[Python] Package, Module, and Function names

I am wondering what your thoughts are on naming Modules and Functions - specifically, is it ok for a module and a function to share the same name?

We encouter a situation very often where we have a single Function in a Module and the two share the same name.

We will then put that Module into a Package and import the function into the package’s namespace.


+ myPackage
| __init__.py
+- from .myScript import myScript
| myScript.py
+- def myScript():

this lets me do this:

from myPackage import myScript
myScript()

or:

import myPackage
myPackage.myScript()

However, this can cause some issues down the road, like if I add a second function to the module “myScript”, since the module’s namespace is overwritten by the function.

What standards or naming conventions do you use when creating collections of python scripts you wish to access from a common namespace?

Modules are primarily namespaces, that’s their most important job. Over the long haul you’ll be much happier if you think about them that way. Packages are mostly a hierarchy of modules, and thus of namespaces. The hierarchy of code is important information when you’re trying to figure out what’s going on: if you disguise it with imports and renames you may have a harder time understanding the code down the road. Thats why the Zen Of Python includes the line

Namespaces are one honking great idea – let’s do more of those!

Nesting is also (well, this is a personal thing for me) a more elegant way of hiding complexity. I much prefer:


import animation.rig.pose as pose
pose.set("zero", *cmds.ls(sl=True))
pose.delete("zero")
existing_poses = pose.list()

To a hypothetical alternative like


import animation.rig.pose.setRigPose as setRigPose
import animation.rig.pose.deleteRigPose as deleteRigPose
import animation.rig.pose.listRigPoses as listRigPoses

setRigPose("zero", *cmds.ls(sl=True))
deleteRigPose("zero")
existing_poses = listRigPoses()

Without the nesting you have to choose longer names anyway to avoid name clashes, so in most complex code it’s more or less a wash when it comes to typing - but the dotted version is somewhat easier to track back to the originating modules. Also, it’s a convenient place to store things besides functions. For example, animation.rig.pose might contain some constants that are handy:


ZERO = 'engineeringMadeMeCallThisSomethingStupidPose'
BIND = 'bindPose'
#... etc

which can ward off potential typos:


pose.set(pose.ZERO, *cmds.ls(sl=True))

… and which, naturally, can’t be done in a one module = one function system.

All that said, one module = one function is fine if the function is complex (and self contained) and you’d just like to keep it its own file. However any time a single function is big enough and complex enough to warrant a file to itself it’s probably in need of a refactor anyway: there is probably some good reusable code buried deep in there that could be brought out and made useful.

And yes: in the system you sketched out above you can’t access anything besides the eponymous function unless you do separate imports. Moreover it means you’ll see the same name in different contexts meaning different things, and will have to hop up to the imports at the top of your file to disambiguate. Not fun.

You might find this link has some useful tips.

Thanks for the insight, a couple of follow up questions.
If “pose” a single module file that contains related functions? or is “pose” a folder containing an init.py file?
I am summing that “animation” and “rig” and folders?

It would be a file, unless you made a folder named pose and threw in imports for submodules into it’s init.py file.

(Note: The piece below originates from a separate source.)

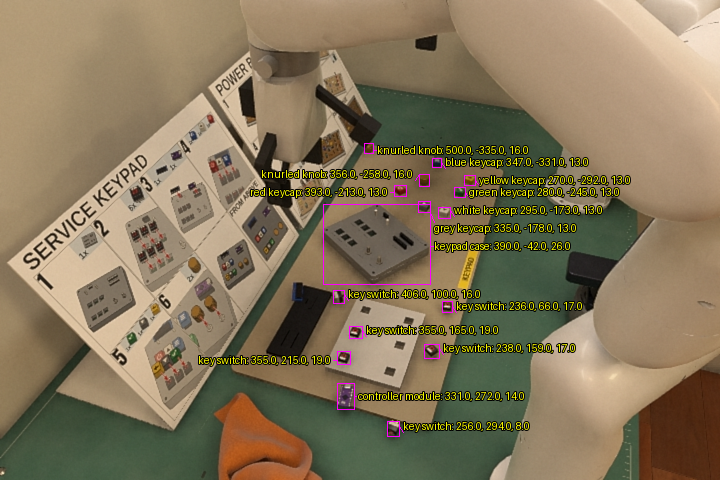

generally i find it is best to maintain name spaces, since this allows me to use similar naming conventions along everything I’m working on with out name clashing, and like what Theodox taking advantage of namespaces to group related things is always a good idea for simplification. Though most of this would be done via Classes in most cases.

Exactly - in a case like this ‘pose’ would ordinarily be a file with lots of functions, in the rig subpackage (= folder) of the animation package (= folder). I generally don’t use module level import/name replacement unless I want to transparently replace functional code while keeping the same public interface: For example, I might make a sourcecontrol package with ‘p4’ and ‘svn’ modules, but load the functions from one of them into the sourcecontrol package depending on an enviroment var, etc so code could run correctly without knowing that the source control commands were really p4 or svn commands.